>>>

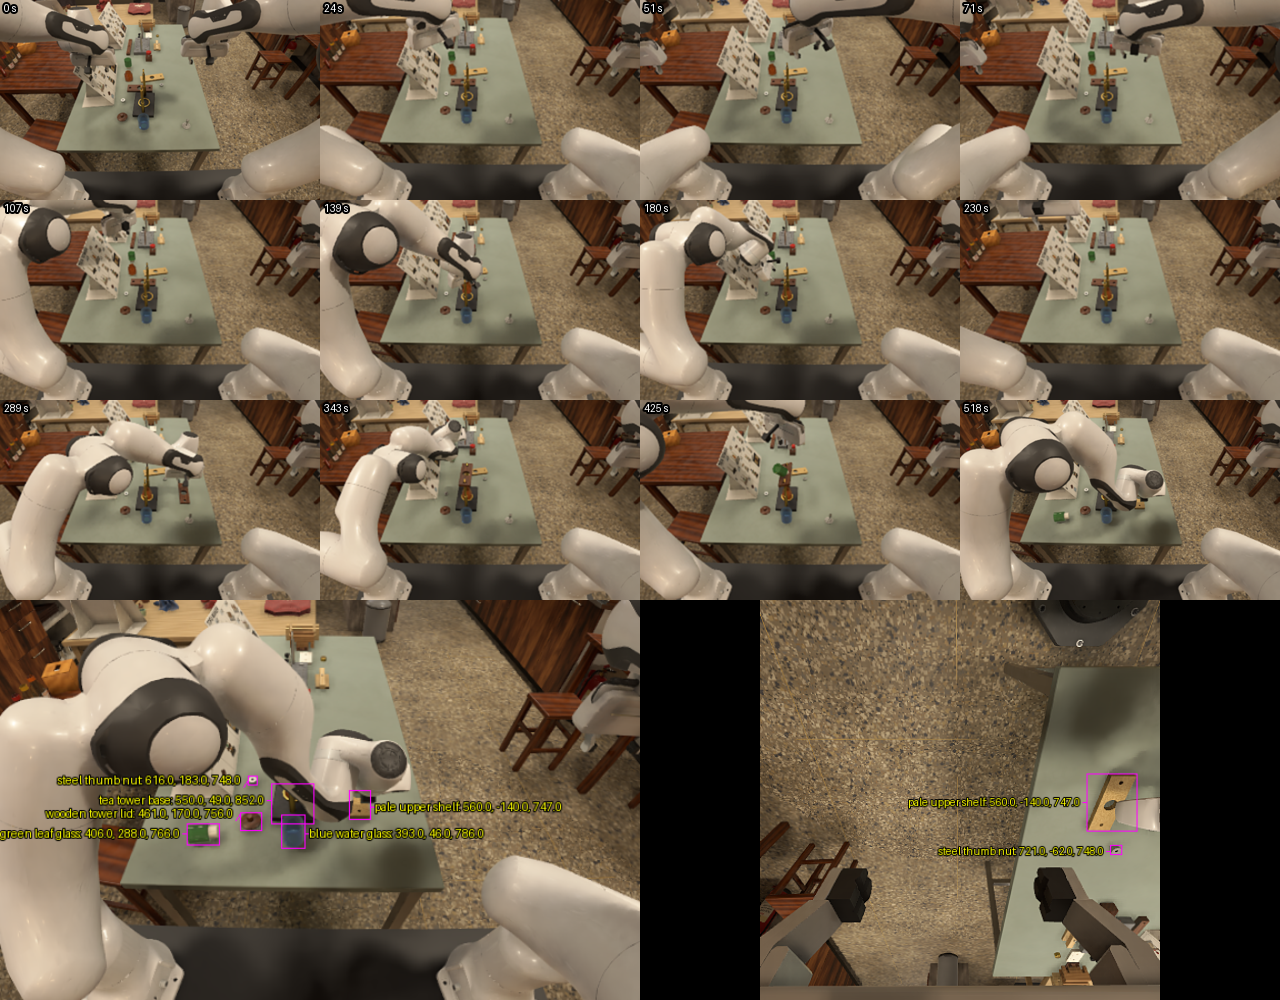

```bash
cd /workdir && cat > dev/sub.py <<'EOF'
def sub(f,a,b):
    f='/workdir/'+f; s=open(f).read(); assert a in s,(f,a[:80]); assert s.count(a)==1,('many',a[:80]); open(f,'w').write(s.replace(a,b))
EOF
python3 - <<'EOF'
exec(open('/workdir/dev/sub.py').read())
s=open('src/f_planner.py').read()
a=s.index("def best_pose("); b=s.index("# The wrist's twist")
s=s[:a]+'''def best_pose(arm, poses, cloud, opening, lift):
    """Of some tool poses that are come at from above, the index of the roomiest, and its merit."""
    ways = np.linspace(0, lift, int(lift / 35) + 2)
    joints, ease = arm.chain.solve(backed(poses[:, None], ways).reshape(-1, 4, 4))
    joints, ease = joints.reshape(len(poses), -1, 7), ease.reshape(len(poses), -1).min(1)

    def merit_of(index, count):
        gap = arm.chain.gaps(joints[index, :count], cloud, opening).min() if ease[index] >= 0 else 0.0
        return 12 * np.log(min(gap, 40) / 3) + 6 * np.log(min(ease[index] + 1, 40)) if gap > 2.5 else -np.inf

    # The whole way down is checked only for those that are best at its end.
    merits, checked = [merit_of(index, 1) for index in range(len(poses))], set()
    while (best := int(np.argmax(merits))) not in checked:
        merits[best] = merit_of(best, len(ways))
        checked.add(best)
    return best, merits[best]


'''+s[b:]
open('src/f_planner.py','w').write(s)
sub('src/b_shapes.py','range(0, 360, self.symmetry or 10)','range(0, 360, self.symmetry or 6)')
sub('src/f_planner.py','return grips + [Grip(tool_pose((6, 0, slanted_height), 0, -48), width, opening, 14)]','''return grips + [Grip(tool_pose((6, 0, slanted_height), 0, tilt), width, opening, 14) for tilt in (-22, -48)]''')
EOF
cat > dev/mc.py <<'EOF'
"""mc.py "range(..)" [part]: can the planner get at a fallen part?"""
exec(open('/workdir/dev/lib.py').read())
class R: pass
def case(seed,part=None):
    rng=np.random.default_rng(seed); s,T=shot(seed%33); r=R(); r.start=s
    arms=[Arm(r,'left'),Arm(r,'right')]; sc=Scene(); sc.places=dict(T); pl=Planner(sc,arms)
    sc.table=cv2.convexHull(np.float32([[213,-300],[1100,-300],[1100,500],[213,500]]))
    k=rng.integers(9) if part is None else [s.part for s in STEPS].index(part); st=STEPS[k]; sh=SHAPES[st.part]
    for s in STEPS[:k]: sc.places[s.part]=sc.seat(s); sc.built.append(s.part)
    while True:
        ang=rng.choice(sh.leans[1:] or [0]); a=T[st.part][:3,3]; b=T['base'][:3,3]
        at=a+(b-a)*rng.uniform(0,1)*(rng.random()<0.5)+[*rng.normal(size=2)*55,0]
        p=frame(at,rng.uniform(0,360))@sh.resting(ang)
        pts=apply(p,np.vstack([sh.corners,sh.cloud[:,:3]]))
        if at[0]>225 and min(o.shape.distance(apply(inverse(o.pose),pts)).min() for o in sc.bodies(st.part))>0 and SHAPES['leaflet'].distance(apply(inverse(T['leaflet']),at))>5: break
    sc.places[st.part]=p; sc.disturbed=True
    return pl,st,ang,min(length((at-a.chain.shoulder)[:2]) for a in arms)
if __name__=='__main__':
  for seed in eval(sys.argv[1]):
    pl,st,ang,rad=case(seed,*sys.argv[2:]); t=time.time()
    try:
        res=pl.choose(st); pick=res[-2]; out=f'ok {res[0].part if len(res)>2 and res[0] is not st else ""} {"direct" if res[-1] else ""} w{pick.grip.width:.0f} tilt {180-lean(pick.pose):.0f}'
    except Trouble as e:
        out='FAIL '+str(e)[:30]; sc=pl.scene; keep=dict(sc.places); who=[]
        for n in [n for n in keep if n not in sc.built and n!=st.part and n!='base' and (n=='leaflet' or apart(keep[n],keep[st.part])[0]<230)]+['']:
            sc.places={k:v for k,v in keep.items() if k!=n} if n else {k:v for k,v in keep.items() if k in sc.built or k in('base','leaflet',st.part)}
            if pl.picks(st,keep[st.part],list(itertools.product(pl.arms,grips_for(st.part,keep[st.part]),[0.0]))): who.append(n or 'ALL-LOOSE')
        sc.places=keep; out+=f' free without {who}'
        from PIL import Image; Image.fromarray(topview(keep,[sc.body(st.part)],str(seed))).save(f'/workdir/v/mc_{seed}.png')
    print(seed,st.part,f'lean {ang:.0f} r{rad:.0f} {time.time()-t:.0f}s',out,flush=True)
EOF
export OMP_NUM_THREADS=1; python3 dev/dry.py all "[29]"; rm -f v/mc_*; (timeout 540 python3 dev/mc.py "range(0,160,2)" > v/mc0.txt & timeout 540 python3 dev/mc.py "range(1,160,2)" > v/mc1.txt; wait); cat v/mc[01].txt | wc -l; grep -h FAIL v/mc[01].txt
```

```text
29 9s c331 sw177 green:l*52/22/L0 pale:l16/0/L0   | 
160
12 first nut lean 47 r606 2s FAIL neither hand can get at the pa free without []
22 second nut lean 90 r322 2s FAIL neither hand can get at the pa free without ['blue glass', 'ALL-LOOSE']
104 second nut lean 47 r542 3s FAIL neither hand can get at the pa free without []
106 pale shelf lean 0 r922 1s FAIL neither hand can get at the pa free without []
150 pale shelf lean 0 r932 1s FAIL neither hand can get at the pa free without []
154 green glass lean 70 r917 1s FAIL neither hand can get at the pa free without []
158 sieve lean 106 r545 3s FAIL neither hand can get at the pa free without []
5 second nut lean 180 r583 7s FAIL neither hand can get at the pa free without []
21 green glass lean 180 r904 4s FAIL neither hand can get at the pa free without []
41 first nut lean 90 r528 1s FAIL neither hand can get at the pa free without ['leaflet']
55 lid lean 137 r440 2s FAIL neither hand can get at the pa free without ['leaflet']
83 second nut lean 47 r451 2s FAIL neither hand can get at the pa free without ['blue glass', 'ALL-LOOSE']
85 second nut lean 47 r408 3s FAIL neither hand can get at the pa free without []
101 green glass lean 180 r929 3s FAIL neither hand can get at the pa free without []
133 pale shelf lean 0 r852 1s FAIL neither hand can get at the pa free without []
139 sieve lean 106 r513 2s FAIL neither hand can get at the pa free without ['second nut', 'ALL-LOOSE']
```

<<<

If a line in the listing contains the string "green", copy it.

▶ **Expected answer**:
29 9s c331 sw177 green:l*52/22/L0 pale:l16/0/L0   | 
154 green glass lean 70 r917 1s FAIL neither hand can get at the pa free without []
21 green glass lean 180 r904 4s FAIL neither hand can get at the pa free without []
101 green glass lean 180 r929 3s FAIL neither hand can get at the pa free without []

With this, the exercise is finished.